The Space

Reviewed – 30th August 2017





“Roisin Brehony as starry-eyed Mandy was a true comedienne, stealing the show with her fantasy wedding ceremony to Elvis”


Patricia Burke Brogan’s insightful debut play Eclipsed from 1992 exposes the Magdalene convent laundries of Ireland. These penitentiary workhouses were where many unmarried mothers were forced into confinement either by the church or by their very own families, punished for having had a child out of wedlock – a child that many of the women never saw again.

Now, 25 years on since the original production, up and coming theatre company, FilthyCOW, have brought Brogan’s play, which was based on her own experiences as a young nun, back to the London stage, performing appropriately at The Space – a converted church. Filled with heartbreak and desperation, FilthyCOW enthusiastically portray the lengths in which these women would go to keep their sanity, whilst society gradually forgot about them. Dreaming of escape and being reunited with their children.

Transported back to 1963, we meet Brigit (Danielle Brook Weir), and the rest of the young women that are trapped under the strict regiment of the Mother Superior Victoria (Maryrose Swarbrick).


Brigit is the fiery ringleader, fuelled with anger and determination to see her child. Sickly Cathy (Francesca Swarbrick) similarly lives to see her children again, attempting valiantly to escape numerous times. Mandy (Roisin Brehony) dreams of the day she can marry her one true love, Elvis Presley, whilst Nellie-Nora (Clementine Webb) seemingly accepts her fate, more focused on rummaging through the pockets of laundered clothes for cigarette butts to smoke. It is young Juliet (Ellamae Cieslik), fresh from the orphanage and fearful of the outside world, who completes the motley crew of unwanted women.

Sister Virginia (Rosie Orchison) oversees the work within the laundry, but perpetually fights her inner turmoil between abiding the decree of the church and feeling remorseful towards the way the female inmates are treated.

Danielle Brook Weir stood out as the brassy, mischievous Bridget, subtly balancing her joker of the pack foolery, with her raw, maternal suffering. Meanwhile, Roisin Brehony as starry-eyed Mandy was a true comedienne, stealing the show with her fantasy wedding ceremony to Elvis, in polystyrene mannequin form.

Maryrose Swarbrick somewhat lacked the sinister nature that Mother Victoria needed for her to be feared by the likes of Sister Virginia, which added to the overall sense that the whole production was missing the grittiness to portray the severe abuse that these women would have undoubtedly received at the Magdalene Laundries.

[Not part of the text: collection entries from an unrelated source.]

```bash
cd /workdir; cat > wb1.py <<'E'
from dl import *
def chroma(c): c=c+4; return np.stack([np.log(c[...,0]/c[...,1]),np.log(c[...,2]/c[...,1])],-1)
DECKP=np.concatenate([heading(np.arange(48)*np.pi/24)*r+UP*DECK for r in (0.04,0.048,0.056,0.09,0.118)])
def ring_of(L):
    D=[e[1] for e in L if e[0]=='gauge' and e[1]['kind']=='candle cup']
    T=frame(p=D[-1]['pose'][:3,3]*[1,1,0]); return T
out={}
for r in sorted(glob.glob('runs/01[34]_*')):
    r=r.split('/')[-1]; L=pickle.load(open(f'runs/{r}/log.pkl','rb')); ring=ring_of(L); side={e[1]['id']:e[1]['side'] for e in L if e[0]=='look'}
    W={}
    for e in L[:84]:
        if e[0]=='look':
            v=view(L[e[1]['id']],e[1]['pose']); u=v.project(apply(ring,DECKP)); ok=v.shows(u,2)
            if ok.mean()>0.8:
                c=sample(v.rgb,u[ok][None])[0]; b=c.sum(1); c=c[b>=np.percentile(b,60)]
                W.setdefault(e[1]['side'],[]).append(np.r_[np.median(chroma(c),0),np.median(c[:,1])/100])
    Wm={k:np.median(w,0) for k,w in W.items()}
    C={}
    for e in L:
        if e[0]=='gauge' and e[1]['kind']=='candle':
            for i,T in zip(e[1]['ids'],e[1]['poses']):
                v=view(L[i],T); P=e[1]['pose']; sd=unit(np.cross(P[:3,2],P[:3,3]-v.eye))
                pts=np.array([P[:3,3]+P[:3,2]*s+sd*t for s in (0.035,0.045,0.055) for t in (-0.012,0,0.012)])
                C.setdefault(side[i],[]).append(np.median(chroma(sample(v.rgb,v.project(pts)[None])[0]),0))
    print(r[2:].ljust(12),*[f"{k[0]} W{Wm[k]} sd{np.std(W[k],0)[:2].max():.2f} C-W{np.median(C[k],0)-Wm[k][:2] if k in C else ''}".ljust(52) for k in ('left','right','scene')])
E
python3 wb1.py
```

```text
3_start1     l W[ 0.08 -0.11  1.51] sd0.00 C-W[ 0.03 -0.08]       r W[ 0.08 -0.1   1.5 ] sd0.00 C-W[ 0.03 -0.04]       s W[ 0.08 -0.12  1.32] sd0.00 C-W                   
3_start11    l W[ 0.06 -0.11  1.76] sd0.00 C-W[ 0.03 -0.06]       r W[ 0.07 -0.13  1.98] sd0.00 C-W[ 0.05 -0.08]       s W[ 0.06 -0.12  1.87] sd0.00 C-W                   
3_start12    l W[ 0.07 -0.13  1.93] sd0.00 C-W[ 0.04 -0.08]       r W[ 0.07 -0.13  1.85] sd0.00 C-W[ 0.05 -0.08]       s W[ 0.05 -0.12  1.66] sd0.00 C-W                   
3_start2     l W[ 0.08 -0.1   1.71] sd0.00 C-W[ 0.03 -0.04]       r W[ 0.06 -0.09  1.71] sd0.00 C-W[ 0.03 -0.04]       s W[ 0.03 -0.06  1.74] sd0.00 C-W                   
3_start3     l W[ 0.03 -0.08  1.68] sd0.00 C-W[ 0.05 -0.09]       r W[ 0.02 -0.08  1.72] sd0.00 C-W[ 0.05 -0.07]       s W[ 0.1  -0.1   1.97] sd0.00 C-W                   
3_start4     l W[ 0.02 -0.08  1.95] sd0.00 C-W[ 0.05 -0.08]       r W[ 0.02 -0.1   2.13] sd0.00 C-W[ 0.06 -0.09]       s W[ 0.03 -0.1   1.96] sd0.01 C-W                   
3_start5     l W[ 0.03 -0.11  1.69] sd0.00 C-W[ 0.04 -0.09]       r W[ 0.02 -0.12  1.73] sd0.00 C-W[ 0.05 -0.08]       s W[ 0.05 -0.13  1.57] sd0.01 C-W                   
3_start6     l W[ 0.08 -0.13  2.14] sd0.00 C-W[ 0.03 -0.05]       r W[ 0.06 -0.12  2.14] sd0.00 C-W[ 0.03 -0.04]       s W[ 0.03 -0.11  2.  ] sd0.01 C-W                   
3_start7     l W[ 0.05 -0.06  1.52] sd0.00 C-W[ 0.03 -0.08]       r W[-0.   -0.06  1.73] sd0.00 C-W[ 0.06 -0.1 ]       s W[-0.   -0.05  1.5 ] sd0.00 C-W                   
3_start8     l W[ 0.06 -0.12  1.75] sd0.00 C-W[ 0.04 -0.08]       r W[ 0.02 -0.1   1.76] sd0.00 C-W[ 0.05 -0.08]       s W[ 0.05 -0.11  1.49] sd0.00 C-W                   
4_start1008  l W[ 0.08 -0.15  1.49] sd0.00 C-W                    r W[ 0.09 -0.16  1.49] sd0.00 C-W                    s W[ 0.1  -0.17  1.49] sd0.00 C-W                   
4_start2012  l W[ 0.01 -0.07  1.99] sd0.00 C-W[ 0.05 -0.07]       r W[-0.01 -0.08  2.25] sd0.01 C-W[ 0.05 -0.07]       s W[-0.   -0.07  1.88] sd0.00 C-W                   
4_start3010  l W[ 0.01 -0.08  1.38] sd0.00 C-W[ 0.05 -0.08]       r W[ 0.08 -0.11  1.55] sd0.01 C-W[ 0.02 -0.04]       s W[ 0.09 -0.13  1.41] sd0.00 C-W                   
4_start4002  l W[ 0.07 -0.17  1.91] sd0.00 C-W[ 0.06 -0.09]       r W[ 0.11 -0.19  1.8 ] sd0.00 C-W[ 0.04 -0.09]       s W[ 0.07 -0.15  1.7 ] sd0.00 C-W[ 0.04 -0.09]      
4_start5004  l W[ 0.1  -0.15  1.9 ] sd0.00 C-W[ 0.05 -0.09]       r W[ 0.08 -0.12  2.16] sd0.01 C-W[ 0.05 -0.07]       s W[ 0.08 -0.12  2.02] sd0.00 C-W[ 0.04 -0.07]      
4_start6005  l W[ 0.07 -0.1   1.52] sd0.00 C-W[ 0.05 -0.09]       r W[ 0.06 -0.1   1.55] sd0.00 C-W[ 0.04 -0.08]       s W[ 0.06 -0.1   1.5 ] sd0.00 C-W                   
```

However, I have a feeling that this was more a downfall of the play itself rather than the actor’s performances.

Director Claire Sharpe used her musical talents to help uplift Eclipsed with melodic interludes of acapella singing. With a mixture of pious hymns and foot stomping jukebox hits, Sharpe utilised the strong singing ability of her actors to accentuate the conflicting nature of the oppressive old world being defied by the uprising of 1960’s popular culture.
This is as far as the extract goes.